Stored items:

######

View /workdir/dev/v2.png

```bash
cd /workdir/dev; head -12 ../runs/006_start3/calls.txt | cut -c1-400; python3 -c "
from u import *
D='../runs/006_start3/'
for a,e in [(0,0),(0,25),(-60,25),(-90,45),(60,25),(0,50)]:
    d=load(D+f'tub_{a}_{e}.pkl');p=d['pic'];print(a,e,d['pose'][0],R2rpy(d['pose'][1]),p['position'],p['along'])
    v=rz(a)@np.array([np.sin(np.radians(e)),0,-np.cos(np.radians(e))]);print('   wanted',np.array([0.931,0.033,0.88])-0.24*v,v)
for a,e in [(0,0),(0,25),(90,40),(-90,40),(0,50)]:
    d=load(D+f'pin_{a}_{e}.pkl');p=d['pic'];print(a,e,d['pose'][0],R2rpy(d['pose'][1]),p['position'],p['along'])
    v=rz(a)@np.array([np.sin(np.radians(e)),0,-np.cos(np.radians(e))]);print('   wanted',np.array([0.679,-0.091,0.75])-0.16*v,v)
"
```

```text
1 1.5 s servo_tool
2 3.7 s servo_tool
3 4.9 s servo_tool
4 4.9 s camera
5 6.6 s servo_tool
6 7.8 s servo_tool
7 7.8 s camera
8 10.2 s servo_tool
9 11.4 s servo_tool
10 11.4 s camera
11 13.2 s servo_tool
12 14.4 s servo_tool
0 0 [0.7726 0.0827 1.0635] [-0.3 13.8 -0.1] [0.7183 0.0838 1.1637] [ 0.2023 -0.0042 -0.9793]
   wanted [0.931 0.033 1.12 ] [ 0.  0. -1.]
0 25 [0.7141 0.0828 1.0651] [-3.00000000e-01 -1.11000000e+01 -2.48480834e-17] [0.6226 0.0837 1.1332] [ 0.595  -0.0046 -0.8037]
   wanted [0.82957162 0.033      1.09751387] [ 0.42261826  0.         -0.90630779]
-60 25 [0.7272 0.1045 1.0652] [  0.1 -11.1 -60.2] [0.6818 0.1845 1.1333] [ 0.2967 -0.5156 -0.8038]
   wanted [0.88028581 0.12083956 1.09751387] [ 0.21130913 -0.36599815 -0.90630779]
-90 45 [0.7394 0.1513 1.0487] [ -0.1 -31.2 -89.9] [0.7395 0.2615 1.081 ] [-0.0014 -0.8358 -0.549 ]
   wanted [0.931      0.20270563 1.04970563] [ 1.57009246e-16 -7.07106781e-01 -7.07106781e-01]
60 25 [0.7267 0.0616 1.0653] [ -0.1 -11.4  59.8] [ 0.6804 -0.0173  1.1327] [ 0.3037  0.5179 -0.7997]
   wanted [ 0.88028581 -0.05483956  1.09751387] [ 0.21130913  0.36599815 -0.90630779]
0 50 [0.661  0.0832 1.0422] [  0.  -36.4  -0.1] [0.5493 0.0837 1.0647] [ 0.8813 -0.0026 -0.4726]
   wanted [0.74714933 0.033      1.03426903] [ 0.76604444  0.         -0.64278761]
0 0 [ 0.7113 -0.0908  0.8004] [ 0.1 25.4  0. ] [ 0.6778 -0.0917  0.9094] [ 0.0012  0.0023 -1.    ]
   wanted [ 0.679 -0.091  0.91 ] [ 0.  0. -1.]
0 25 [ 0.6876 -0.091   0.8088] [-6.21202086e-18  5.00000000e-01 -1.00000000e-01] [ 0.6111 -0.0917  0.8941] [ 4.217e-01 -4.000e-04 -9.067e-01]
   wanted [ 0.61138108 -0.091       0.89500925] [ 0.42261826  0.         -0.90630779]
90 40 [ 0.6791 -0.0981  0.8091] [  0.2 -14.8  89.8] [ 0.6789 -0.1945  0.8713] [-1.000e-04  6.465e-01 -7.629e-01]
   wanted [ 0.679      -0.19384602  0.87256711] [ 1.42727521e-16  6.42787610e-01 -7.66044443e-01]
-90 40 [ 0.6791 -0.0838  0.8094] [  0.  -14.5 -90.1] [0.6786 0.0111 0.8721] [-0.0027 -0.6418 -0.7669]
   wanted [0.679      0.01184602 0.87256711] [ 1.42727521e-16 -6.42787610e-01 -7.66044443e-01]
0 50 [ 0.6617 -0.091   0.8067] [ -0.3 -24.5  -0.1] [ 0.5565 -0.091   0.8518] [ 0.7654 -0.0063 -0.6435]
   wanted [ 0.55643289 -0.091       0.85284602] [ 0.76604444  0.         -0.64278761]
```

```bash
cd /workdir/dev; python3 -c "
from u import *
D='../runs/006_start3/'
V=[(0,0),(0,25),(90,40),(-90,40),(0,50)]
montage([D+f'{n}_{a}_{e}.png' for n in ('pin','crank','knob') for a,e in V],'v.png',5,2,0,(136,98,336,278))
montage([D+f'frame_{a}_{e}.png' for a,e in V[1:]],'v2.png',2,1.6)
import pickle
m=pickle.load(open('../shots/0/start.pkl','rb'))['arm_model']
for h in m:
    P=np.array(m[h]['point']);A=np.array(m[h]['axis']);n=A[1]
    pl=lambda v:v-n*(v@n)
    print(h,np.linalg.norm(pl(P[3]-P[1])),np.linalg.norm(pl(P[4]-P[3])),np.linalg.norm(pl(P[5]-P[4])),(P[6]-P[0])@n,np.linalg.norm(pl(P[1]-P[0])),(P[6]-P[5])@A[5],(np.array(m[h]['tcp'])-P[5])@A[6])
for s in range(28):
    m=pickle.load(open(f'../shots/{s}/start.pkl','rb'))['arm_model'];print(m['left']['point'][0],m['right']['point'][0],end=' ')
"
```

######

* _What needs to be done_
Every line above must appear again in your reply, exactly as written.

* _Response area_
View /workdir/dev/v2.png

```bash
cd /workdir/dev; head -12 ../runs/006_start3/calls.txt | cut -c1-400; python3 -c "
from u import *
D='../runs/006_start3/'
for a,e in [(0,0),(0,25),(-60,25),(-90,45),(60,25),(0,50)]:
    d=load(D+f'tub_{a}_{e}.pkl');p=d['pic'];print(a,e,d['pose'][0],R2rpy(d['pose'][1]),p['position'],p['along'])
    v=rz(a)@np.array([np.sin(np.radians(e)),0,-np.cos(np.radians(e))]);print('   wanted',np.array([0.931,0.033,0.88])-0.24*v,v)
for a,e in [(0,0),(0,25),(90,40),(-90,40),(0,50)]:
    d=load(D+f'pin_{a}_{e}.pkl');p=d['pic'];print(a,e,d['pose'][0],R2rpy(d['pose'][1]),p['position'],p['along'])
    v=rz(a)@np.array([np.sin(np.radians(e)),0,-np.cos(np.radians(e))]);print('   wanted',np.array([0.679,-0.091,0.75])-0.16*v,v)
"
```

```text
1 1.5 s servo_tool
2 3.7 s servo_tool
3 4.9 s servo_tool
4 4.9 s camera
5 6.6 s servo_tool
6 7.8 s servo_tool
7 7.8 s camera
8 10.2 s servo_tool
9 11.4 s servo_tool
10 11.4 s camera
11 13.2 s servo_tool
12 14.4 s servo_tool
0 0 [0.7726 0.0827 1.0635] [-0.3 13.8 -0.1] [0.7183 0.0838 1.1637] [ 0.2023 -0.0042 -0.9793]
   wanted [0.931 0.033 1.12 ] [ 0.  0. -1.]
0 25 [0.7141 0.0828 1.0651] [-3.00000000e-01 -1.11000000e+01 -2.48480834e-17] [0.6226 0.0837 1.1332] [ 0.595  -0.0046 -0.8037]
   wanted [0.82957162 0.033      1.09751387] [ 0.42261826  0.         -0.90630779]
-60 25 [0.7272 0.1045 1.0652] [  0.1 -11.1 -60.2] [0.6818 0.1845 1.1333] [ 0.2967 -0.5156 -0.8038]
   wanted [0.88028581 0.12083956 1.09751387] [ 0.21130913 -0.36599815 -0.90630779]
-90 45 [0.7394 0.1513 1.0487] [ -0.1 -31.2 -89.9] [0.7395 0.2615 1.081 ] [-0.0014 -0.8358 -0.549 ]
   wanted [0.931      0.20270563 1.04970563] [ 1.57009246e-16 -7.07106781e-01 -7.07106781e-01]
60 25 [0.7267 0.0616 1.0653] [ -0.1 -11.4  59.8] [ 0.6804 -0.0173  1.1327] [ 0.3037  0.5179 -0.7997]
   wanted [ 0.88028581 -0.05483956  1.09751387] [ 0.21130913  0.36599815 -0.90630779]
0 50 [0.661  0.0832 1.0422] [  0.  -36.4  -0.1] [0.5493 0.0837 1.0647] [ 0.8813 -0.0026 -0.4726]
   wanted [0.74714933 0.033      1.03426903] [ 0.76604444  0.         -0.64278761]
0 0 [ 0.7113 -0.0908  0.8004] [ 0.1 25.4  0. ] [ 0.6778 -0.0917  0.9094] [ 0.0012  0.0023 -1.    ]
   wanted [ 0.679 -0.091  0.91 ] [ 0.  0. -1.]
0 25 [ 0.6876 -0.091   0.8088] [-6.21202086e-18  5.00000000e-01 -1.00000000e-01] [ 0.6111 -0.0917  0.8941] [ 4.217e-01 -4.000e-04 -9.067e-01]
   wanted [ 0.61138108 -0.091       0.89500925] [ 0.42261826  0.         -0.90630779]
90 40 [ 0.6791 -0.0981  0.8091] [  0.2 -14.8  89.8] [ 0.6789 -0.1945  0.8713] [-1.000e-04  6.465e-01 -7.629e-01]
   wanted [ 0.679      -0.19384602  0.87256711] [ 1.42727521e-16  6.42787610e-01 -7.66044443e-01]
-90 40 [ 0.6791 -0.0838  0.8094] [  0.  -14.5 -90.1] [0.6786 0.0111 0.8721] [-0.0027 -0.6418 -0.7669]
   wanted [0.679      0.01184602 0.87256711] [ 1.42727521e-16 -6.42787610e-01 -7.66044443e-01]
0 50 [ 0.6617 -0.091   0.8067] [ -0.3 -24.5  -0.1] [ 0.5565 -0.091   0.8518] [ 0.7654 -0.0063 -0.6435]
   wanted [ 0.55643289 -0.091       0.85284602] [ 0.76604444  0.         -0.64278761]
```

```bash
cd /workdir/dev; python3 -c "
from u import *
D='../runs/006_start3/'
V=[(0,0),(0,25),(90,40),(-90,40),(0,50)]
montage([D+f'{n}_{a}_{e}.png' for n in ('pin','crank','knob') for a,e in V],'v.png',5,2,0,(136,98,336,278))
montage([D+f'frame_{a}_{e}.png' for a,e in V[1:]],'v2.png',2,1.6)
import pickle
m=pickle.load(open('../shots/0/start.pkl','rb'))['arm_model']
for h in m:
    P=np.array(m[h]['point']);A=np.array(m[h]['axis']);n=A[1]
    pl=lambda v:v-n*(v@n)
    print(h,np.linalg.norm(pl(P[3]-P[1])),np.linalg.norm(pl(P[4]-P[3])),np.linalg.norm(pl(P[5]-P[4])),(P[6]-P[0])@n,np.linalg.norm(pl(P[1]-P[0])),(P[6]-P[5])@A[5],(np.array(m[h]['tcp'])-P[5])@A[6])
for s in range(28):
    m=pickle.load(open(f'../shots/{s}/start.pkl','rb'))['arm_model'];print(m['left']['point'][0],m['right']['point'][0],end=' ')
"
```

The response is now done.